Porta Potties, barricades, trash cans, an ATV ambulance — Sitka could see more than double the cruise ship passengers it sees in a typical year this summer and the city is scrambling to accommodate them. And while there’s potential for Sitka’s business economy to benefit, the influx comes with costs too.
On the biggest days of the cruise season this summer, Sitka could double in size. Last spring, Sitka Sound Cruise Terminal owner Chris McGraw announced the recent expansion of his private cruise ship dock meant a very big tourism year was in the works. The community could see around 480,000 cruise ship passengers from the end of April to early October.
And the mad dash to prepare began. The city’s Planning Department is focusing primarily on triage this season, with more long term plans to come next year. Commissioners presented the document to the Assembly during a work session on Thursday (1-13-21).
View the short-term tourism plan here
Listen to our interview with Planning Director Amy Ainslie here
Assembly member Crystal Duncan wondered how Sitka’s tourism boom will compare to other Southeast communities’.
“There are other cruise ports that are anticipating numbers similar to ours,” Duncan said. “Have we been able to touch base with those planning departments or those municipalities to figure out what they’re going to do to accept this type of traffic this season?”
Planning Director Amy Ainslie said that while most communities are seeing growth this year, none are seeing an increase comparable to Sitka’s.
“In the last couple of years, we’ve been at about 200,000. So for us to go to 480,000 is, you know, more than doubling sort of what we’ve had as the norm,” Ainslie said. “Whereas, you know, communities like Juneau are going from maybe like 1.1 million to 1.3 [million passengers]. So as a percentage change, as like what is kind of normal life and how much they can absorb? Places like Juneau, Ketchikan, and Skagway are positioned very differently than Sitka.”
And with that staggering increase come a lot of questions about everything from traffic to toilets and cell phone service, and right now not all of those questions have clear answers.
The biggest change is a possible Lincoln Street closure on ship days of 3000 or more passengers, which is nearly half the cruise season. That’s what the Planning Commission is recommending, but another option is making the street one-way all summer long. Ainslie asked which option the Assembly preferred. But several Assembly members, including Kevin Mosher, said he wanted more community feedback before making a decision.
“My only concern is, I’m just hung up on how we handle Lincoln Street,” Mosher said. “I don’t know which way I’m going to vote, you know. I might end up going one, complete closure… [it’s] just a hard pill to swallow it, you know, to think about that.”
Assembly member Thor Christianson, the planning commission liaison, said the one-way option was the “worst of both worlds” for traffic and safety.
“We’re still going to have a lot more congestion. And we’re throwing in a safety aspect. And it won’t be very easy to drive down there.

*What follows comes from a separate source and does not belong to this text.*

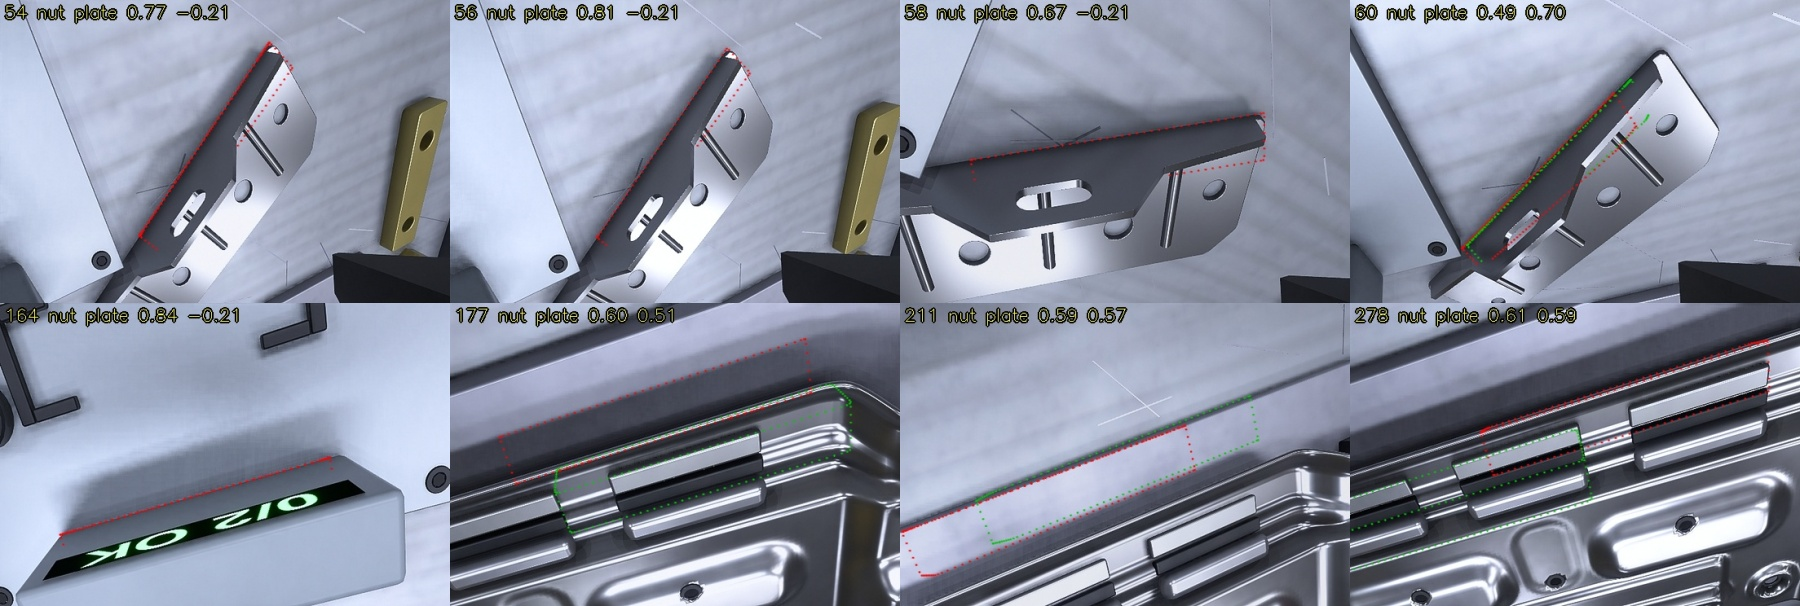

I mean, it’ll be hard to drive through,” Christianson said. “So I don’t know…I guess it would be better than not closing it at all. But it would it would be rough.”
Closing Lincoln Street is further complicated by the state’s plan to resurface a section of Sawmill Creek Road, widen its sidewalks and add bike lanes- making sections of two of Sitka’s main corridors inaccessible to vehicles for a large portion of the summer.
What the Assembly ultimately decides about Lincoln Street will affect the overall budget. While the city could profit tremendously from a boom tourism year, it will cost anywhere from $1.2 to $1.5 million to prepare for this summer. The plan’s budget includes everything from $300,000 for temporary bathrooms to $100,000 for an ATV ambulance for use at the cruise ship dock. The Assembly will likely draw from the $1.6 million held in the city’s Cruise Passenger Excise Tax fund – that’s money collected by the state from cruise ship head taxes that must be spent on items and services for cruise tourists.
Since the meeting was a work session, no public comment was taken on the draft plan. The Assembly will consider the plan on first reading at its next regular meeting on January 25.